2019 hatten Geologen eine weitere zuvor unbekannte große Eruption des Vulkanfelds der Phlegräischen Felder vor 29.000 Jahren identifiziert. Der sogenannte Masseria del Monte Tuff war schon seit längerem bekannt, doch bis dato fehlte der eindeutige Beweis seines Ursprungs. Er hatte eine ähnliche Größenordnung wie der des Neapolitanischen Tuffs - oder des Ausbruchs des Tambora im Jahr 1815, einer der größten Vulkanausbrüche der Menschheitsgeschichte, der 48.000 Menschenleben forderte. Rein statistisch gesehen ist der Supervulkan, der mitten in einer Region liegt, in der Millionen Touristen ihren Italien-Urlaub verbringen, somit mehr als reif für einen massiven Ausbruch.

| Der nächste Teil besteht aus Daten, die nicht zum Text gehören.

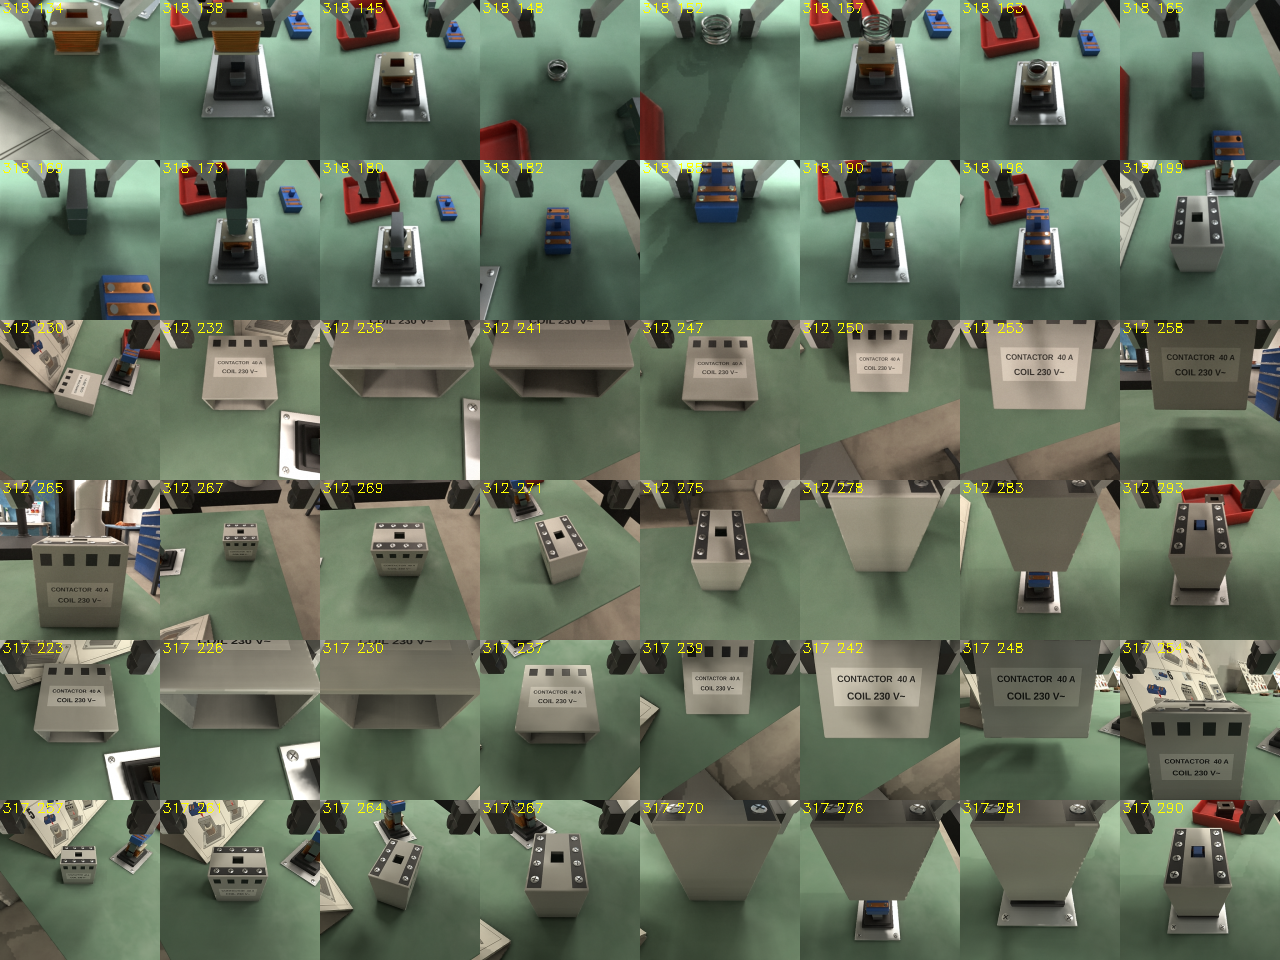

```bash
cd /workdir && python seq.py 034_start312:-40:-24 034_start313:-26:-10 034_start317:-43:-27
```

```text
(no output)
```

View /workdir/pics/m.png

Forschende untersuchen Italiens Supervulkan mit neuen Methoden - unter Wasser und aus dem All
Wissenschaftler gehen daher neue Wege, um Erdbeben und Eruptionen in den Phlegräischen Feldern besser vorhersagen zu können: Kürzlich wurde eine Unterwasserdrohne ins Meer gelassen, um die vulkanischen Strukturen am Meeresboden vor der Küste besser untersuchen zu können. Auch aus dem All wird der Supervulkan inzwischen beobachtet: Die ISS misst die Temperatur, die vor Beben ansteigt. Kürzlich entdeckten Forscherinnen und Forscher Muster in den Erdbebenwellen, die Vorzeichen einer bevorstehenden Eruption des Vulkans sein könnten. Zudem wurden vor kurzem neue Messstationen westlich und östlich der Phlegräischen Felder installiert, um die dortigen Risse in der Erdkruste besser untersuchen zu können. Forschende haben herausgefunden, dass es in der frühen Neuzeit bereits einen Beinahe-Ausbruch in der Caldera gegeben hat.